Laura Erber, un poema

[Suomi]

As imagens significam tudo a princípio. São sólidas. Espaçosas.
Heiner Müller


Os poemas são meio surdos e as imagens a princípio

não são de ninguém. O olho é que inflama. A imagem

chuvisca. Os poemas também mas a imagem arrisca.

O poema incendeia, reconsidera, desiste. Nem a espiral

de um ponto de vista ardentemente perseguido nem grãos

de luz sem destino. O olhar exploratório ainda não é a

imagem. Os poemas são sapatos. As imagens emborcam.

Os poemas são ardências, são porradas. Imagens não

perdoam, o poema trespassa. A palavra rompe a mordaça,

a imagem nem sempre resvala, espera. O poema diz

em nome próprio no parco som das cordaturas.

O espaçamento nos libertará do duplo laço? Mas isso

ainda não é o poema. A imagem regateia. Os poemas

persistem. Abelhas e todo um mundo a ser envenenado.

Imagens duplicam antigas provas de existência. São

escamosas, são amargas, são Medéias. Os poemas

são cansaços. As imagens apodrecem. Os poemas são

incensos, esvoaçam. Poemas ofendem. Imagens acusam.

Epifania é um encontro na luz, uma imagem pode ser

isso e ser também o seu contrário. O poema alastra. A

imagem recua. O poema excita. A palavra é gasta, a

imagem encrua. A imagem puxa o corpo pelos cabelos, o

poema, o punho o logro. No poema eu respiro contigo. A

imagem é sempre outra coisa. O poema vela. As imagens

nos despojam do sudário. Tudo começa numa cova

ou na chispa do artifício. A imagem trincha, o poema

entumesce. Acontece no silêncio de uma imagem ser

escudo. O poema é de plástico. A imagem suborna, é o

floema, o influxo, o caldo. Nem todo desenho é imagem.

O arco do poema enverga a prosa. A imagem transtorna,

vem no vento que espalha os papéis. O poema glosa.

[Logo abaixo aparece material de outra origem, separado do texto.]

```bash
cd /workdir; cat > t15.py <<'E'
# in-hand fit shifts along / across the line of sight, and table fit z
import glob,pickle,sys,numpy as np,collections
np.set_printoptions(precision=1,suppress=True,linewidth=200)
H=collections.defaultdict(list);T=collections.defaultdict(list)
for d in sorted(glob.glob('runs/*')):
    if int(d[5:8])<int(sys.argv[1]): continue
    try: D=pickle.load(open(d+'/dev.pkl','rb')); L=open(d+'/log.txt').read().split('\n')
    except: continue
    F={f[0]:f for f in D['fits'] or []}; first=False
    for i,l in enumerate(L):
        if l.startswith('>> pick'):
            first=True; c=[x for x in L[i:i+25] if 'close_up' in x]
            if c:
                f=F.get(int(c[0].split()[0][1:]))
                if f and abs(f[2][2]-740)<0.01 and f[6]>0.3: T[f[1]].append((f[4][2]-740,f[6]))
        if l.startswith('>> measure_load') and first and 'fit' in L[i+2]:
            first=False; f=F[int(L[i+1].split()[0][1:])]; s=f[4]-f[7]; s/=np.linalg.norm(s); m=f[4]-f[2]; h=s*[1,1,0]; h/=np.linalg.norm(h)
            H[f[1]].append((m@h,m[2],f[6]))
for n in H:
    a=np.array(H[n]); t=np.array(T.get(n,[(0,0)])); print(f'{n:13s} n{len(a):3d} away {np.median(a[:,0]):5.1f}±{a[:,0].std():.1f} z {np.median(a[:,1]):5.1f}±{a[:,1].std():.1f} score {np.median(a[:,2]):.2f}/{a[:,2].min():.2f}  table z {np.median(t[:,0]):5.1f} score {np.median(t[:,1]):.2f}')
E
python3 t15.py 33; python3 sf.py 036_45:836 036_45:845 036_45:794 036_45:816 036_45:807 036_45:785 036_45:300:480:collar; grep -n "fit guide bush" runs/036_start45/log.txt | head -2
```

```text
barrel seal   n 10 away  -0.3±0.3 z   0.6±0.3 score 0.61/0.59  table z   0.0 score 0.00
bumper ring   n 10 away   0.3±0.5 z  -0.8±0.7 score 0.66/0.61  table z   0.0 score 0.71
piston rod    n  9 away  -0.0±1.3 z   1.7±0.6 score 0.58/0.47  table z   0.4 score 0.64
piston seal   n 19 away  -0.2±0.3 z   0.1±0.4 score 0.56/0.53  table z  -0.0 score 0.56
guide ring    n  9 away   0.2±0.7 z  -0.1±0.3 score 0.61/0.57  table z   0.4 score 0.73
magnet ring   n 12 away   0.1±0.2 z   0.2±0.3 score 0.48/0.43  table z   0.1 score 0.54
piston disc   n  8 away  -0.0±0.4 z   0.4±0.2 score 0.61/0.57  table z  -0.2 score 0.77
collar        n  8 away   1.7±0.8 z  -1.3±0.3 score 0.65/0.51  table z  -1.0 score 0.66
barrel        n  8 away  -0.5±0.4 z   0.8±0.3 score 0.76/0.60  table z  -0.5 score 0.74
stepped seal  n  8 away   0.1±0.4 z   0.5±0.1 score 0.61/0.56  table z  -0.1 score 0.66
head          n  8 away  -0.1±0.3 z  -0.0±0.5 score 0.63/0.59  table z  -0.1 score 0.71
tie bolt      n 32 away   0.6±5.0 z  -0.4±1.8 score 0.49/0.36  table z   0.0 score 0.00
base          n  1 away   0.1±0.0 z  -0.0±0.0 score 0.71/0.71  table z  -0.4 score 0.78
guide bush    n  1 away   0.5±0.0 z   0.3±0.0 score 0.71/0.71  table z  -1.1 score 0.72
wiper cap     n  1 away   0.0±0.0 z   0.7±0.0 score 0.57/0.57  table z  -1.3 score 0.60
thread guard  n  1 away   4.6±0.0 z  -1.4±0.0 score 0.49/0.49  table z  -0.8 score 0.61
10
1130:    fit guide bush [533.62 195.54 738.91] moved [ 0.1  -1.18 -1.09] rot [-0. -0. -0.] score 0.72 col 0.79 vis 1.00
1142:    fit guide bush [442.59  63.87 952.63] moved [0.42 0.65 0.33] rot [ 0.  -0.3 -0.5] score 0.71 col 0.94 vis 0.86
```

O poema é uma devassa, desce pelas coxas enquanto

a imagem diz vem, é agora. O poema na sombra das

coisas. A imagem cheia de moscas. Vem, é agora.



Laura Erber é escritora, artista e editora. Autora de Os corpos e os dias (Editora de Cultura, 2008), Ghérasim Luca (EdUERJ, 2012), Esquilos de Pavlov (Alfaguara, 2013), A Retornada (Relicário, 2017), Mesa de Inspecção do Açúcar e Tabaco (não edições, 2018). 
Realizou exposições na Fundação Miró, Museu de Arte Moderna do Rio de Janeiro, no Centre international d’art du paysage Île de Vassivière, na França, entre outras instituições nacionais e internacionais. 
Em 2015 fundou com Karl Erik Schøllhammer a Zazie Edições, editora sem fins lucrativos voltada para a tradução e difusão de bibliografia crítica e teórica atual. Atualmente é professora visitante da University of Copenhagen, na Dinamarca.